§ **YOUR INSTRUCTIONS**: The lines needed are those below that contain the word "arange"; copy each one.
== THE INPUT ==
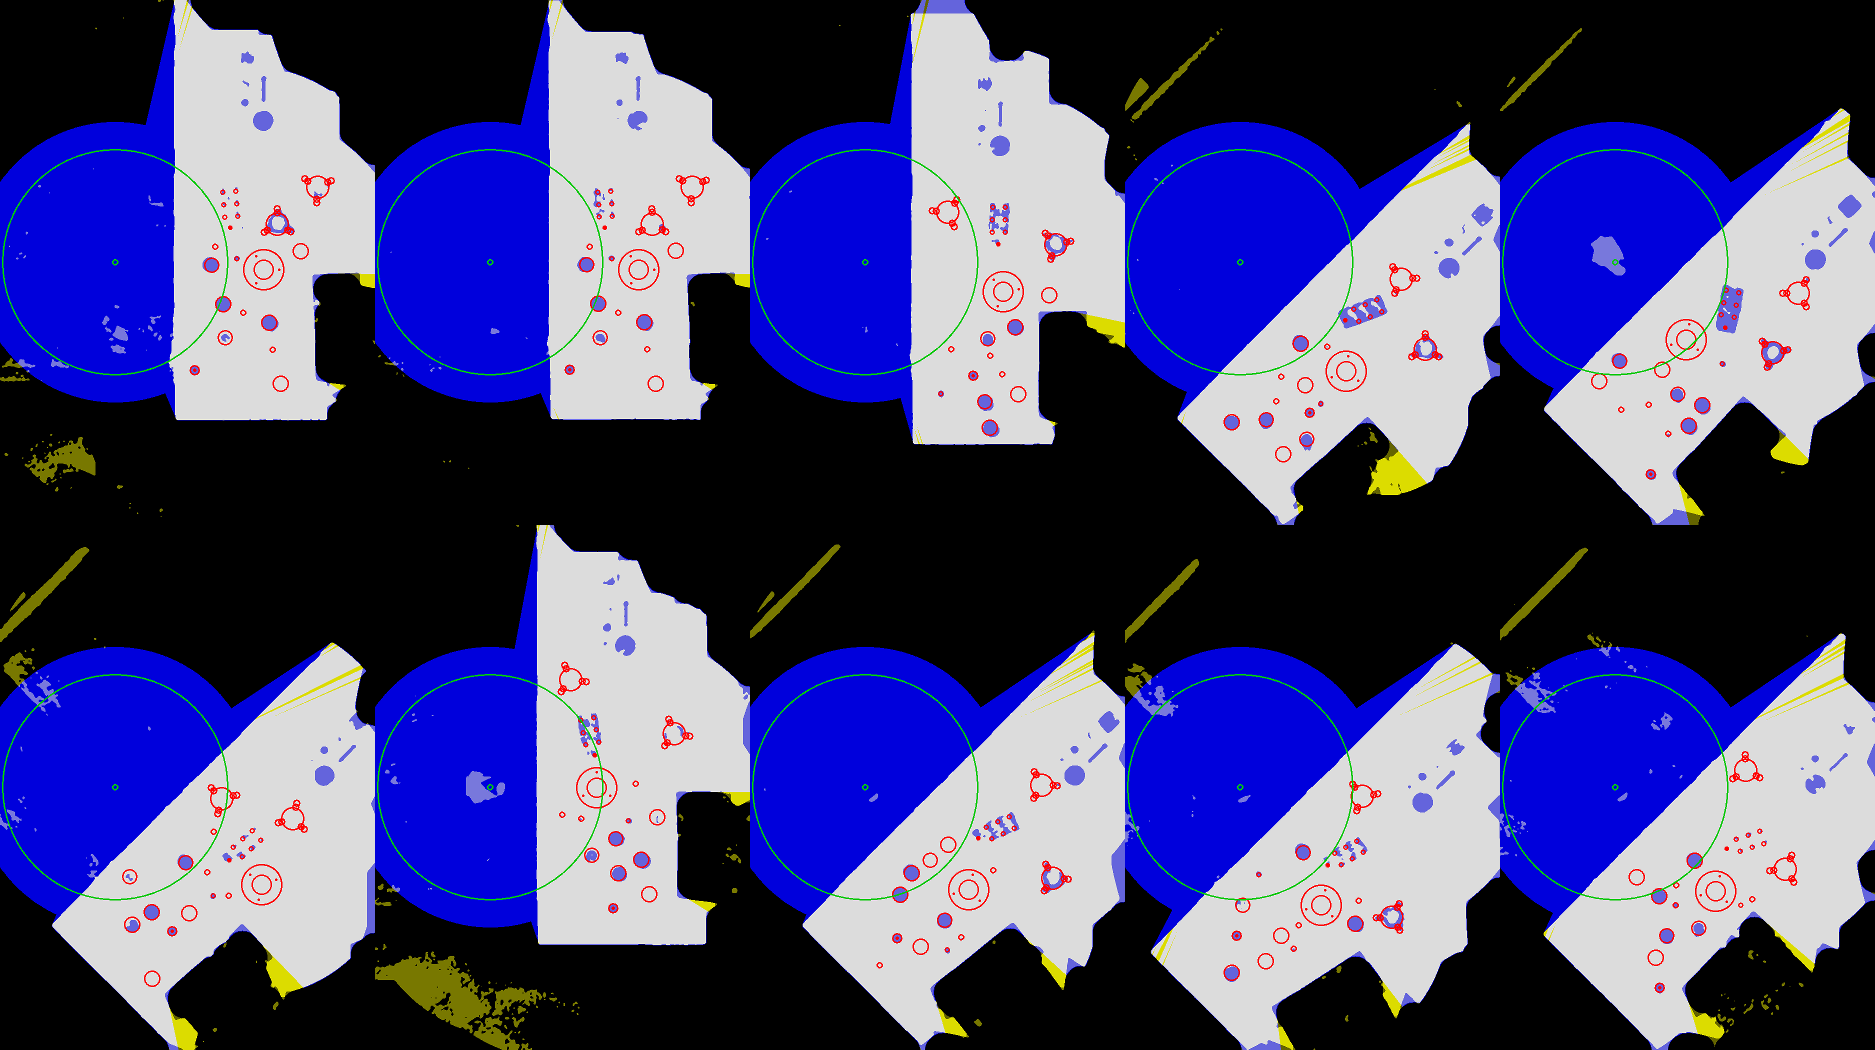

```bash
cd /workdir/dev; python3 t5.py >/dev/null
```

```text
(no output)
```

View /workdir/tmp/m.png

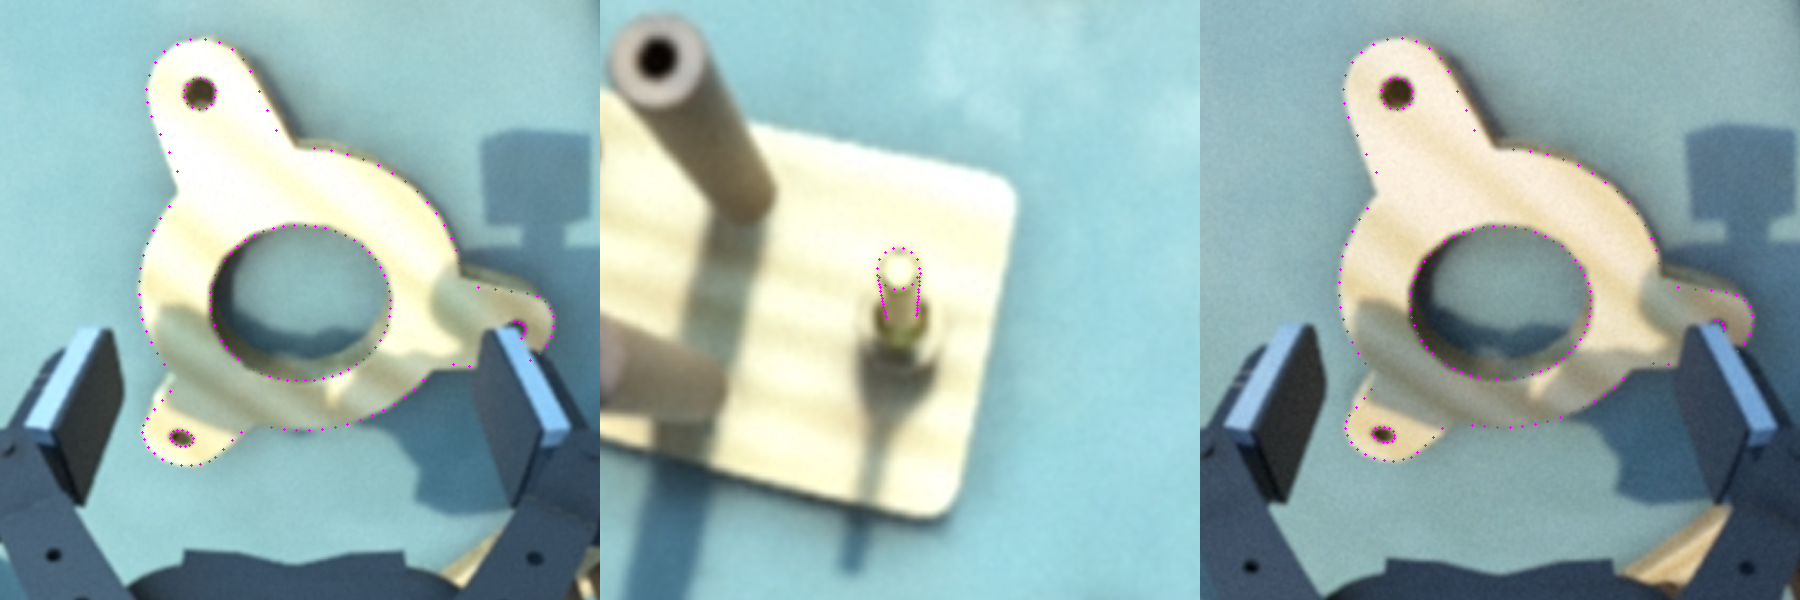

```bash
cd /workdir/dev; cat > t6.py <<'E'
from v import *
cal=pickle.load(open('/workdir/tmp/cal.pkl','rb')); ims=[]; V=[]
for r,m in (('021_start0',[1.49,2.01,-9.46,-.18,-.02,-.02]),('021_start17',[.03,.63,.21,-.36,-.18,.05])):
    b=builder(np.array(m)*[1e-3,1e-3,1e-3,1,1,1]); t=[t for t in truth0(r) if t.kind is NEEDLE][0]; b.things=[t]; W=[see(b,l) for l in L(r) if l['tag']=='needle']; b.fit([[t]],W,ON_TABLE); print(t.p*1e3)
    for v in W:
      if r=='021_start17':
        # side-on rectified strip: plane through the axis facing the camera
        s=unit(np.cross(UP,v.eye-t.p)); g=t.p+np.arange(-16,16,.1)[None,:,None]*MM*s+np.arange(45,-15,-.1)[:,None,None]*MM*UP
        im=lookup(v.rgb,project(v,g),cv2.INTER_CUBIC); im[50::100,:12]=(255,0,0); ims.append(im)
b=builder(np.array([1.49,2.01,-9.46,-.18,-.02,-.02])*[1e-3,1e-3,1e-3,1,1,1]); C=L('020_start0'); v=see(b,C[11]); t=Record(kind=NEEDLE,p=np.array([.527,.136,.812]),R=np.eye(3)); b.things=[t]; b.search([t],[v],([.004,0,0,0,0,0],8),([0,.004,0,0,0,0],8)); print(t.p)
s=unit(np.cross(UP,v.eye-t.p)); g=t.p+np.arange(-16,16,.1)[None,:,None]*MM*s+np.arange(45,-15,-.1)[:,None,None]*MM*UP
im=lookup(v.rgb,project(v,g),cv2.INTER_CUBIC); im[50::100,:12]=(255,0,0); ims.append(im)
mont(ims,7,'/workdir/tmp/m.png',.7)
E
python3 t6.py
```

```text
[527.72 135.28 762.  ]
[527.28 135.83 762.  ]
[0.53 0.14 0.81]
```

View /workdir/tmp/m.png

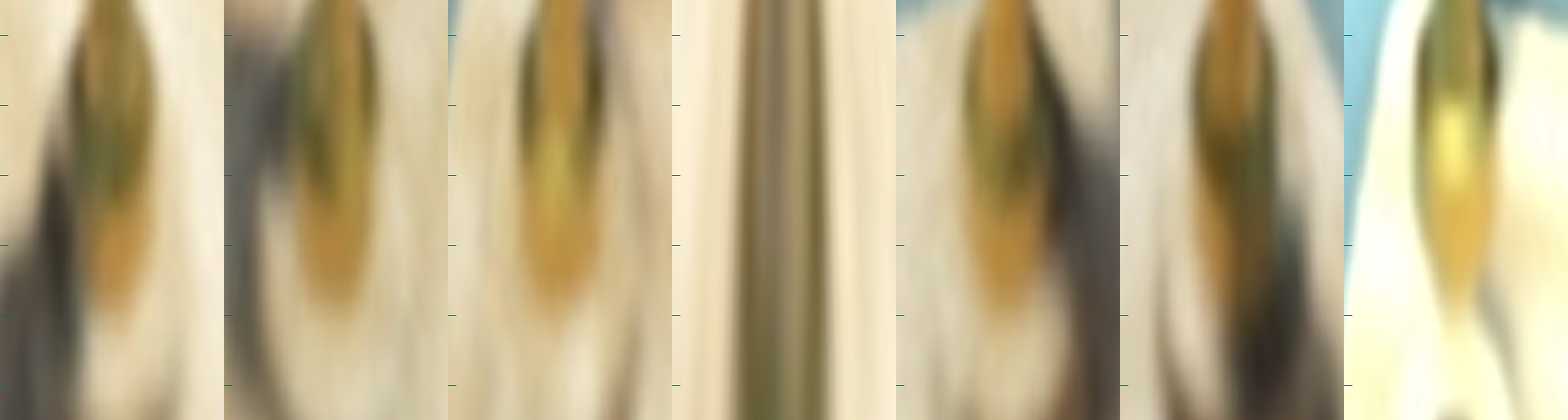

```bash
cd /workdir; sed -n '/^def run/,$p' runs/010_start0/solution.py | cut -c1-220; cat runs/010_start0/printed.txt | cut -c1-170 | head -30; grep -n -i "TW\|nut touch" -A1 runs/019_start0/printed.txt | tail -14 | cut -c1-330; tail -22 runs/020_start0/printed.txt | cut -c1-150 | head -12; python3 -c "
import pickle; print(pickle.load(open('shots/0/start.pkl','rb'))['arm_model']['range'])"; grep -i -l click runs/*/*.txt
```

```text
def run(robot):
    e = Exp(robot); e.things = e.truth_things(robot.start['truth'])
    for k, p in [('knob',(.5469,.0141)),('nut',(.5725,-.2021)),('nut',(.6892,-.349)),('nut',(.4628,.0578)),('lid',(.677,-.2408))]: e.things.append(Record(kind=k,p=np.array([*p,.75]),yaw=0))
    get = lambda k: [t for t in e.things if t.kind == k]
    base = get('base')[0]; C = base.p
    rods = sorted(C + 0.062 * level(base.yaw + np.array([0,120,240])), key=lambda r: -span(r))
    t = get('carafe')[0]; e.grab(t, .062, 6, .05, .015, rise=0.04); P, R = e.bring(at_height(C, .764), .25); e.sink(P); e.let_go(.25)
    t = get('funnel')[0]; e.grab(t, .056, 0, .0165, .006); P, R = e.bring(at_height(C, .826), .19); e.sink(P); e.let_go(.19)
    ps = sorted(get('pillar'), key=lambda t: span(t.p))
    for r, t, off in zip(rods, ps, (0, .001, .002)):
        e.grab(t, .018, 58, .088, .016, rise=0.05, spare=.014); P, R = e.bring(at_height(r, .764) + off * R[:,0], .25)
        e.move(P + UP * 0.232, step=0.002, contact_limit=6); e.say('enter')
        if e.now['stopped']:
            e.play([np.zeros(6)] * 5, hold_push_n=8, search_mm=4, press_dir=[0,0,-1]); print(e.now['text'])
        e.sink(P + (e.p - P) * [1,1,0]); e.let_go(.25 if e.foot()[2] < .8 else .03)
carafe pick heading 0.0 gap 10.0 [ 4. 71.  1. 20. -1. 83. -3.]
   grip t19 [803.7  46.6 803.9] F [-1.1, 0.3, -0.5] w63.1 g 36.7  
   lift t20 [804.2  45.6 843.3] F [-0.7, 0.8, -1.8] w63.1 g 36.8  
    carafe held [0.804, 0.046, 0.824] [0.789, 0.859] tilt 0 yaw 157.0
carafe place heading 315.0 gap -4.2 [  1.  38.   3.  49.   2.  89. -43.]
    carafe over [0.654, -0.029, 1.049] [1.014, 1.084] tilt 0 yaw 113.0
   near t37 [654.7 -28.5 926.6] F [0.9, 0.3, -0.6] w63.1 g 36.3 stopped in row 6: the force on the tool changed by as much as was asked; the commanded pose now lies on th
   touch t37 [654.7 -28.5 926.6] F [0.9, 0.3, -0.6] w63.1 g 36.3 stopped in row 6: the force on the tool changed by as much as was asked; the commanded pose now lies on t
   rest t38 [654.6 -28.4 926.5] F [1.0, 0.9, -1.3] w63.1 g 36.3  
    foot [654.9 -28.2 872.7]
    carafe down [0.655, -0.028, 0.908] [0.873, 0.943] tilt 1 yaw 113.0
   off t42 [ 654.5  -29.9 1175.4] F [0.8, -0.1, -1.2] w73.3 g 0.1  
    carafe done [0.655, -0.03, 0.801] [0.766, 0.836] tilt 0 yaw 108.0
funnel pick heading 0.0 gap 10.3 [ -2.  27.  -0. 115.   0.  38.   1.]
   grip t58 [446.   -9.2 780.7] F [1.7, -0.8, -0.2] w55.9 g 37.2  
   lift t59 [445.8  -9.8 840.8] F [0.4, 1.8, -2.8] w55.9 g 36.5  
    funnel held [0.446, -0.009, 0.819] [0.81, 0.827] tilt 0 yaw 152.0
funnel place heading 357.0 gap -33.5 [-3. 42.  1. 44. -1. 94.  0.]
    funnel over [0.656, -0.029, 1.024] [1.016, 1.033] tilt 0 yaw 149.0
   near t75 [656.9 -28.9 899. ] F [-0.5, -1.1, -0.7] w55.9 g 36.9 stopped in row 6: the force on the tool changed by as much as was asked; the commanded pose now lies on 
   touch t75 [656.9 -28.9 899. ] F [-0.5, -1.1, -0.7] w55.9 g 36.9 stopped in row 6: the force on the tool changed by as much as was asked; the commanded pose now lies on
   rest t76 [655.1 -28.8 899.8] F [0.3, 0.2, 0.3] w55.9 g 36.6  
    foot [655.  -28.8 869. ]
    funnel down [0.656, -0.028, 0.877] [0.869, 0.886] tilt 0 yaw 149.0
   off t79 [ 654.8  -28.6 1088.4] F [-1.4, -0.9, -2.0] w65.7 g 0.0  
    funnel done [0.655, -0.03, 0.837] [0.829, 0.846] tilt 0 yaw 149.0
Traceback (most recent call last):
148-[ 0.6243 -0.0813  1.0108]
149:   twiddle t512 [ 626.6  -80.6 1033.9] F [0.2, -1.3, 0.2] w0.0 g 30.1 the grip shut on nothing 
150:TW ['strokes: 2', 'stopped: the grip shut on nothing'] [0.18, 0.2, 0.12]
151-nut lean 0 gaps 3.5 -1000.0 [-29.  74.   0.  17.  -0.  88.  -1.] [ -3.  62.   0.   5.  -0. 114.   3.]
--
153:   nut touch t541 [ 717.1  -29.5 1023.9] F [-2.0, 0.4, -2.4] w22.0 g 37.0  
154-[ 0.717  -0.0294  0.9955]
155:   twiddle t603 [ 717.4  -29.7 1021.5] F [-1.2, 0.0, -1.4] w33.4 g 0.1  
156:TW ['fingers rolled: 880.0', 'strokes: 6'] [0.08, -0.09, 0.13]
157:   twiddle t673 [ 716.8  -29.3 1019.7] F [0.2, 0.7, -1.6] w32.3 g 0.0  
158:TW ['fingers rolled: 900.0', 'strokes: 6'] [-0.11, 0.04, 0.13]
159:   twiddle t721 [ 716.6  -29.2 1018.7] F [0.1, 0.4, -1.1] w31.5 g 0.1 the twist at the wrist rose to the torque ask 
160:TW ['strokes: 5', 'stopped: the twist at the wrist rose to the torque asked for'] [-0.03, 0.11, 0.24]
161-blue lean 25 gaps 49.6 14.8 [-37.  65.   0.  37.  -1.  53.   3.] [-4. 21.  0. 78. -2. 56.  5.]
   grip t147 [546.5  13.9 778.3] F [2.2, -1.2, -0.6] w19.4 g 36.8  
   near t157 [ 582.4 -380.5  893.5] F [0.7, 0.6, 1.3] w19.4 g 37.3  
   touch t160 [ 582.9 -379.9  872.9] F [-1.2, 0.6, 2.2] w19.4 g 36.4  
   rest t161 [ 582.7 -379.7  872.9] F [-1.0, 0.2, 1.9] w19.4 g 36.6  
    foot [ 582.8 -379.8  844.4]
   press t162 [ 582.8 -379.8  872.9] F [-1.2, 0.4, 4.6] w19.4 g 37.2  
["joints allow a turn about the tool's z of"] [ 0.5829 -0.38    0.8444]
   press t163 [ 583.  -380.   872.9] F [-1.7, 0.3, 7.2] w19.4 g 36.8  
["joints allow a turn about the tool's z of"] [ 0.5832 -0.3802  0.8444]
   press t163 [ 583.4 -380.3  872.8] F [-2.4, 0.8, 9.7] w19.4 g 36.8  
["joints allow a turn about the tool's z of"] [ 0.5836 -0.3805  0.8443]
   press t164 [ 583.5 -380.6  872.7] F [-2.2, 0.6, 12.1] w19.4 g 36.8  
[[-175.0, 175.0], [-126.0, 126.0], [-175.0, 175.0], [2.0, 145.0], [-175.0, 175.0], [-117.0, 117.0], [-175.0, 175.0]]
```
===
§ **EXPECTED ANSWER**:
        s=unit(np.cross(UP,v.eye-t.p)); g=t.p+np.arange(-16,16,.1)[None,:,None]*MM*s+np.arange(45,-15,-.1)[:,None,None]*MM*UP
s=unit(np.cross(UP,v.eye-t.p)); g=t.p+np.arange(-16,16,.1)[None,:,None]*MM*s+np.arange(45,-15,-.1)[:,None,None]*MM*UP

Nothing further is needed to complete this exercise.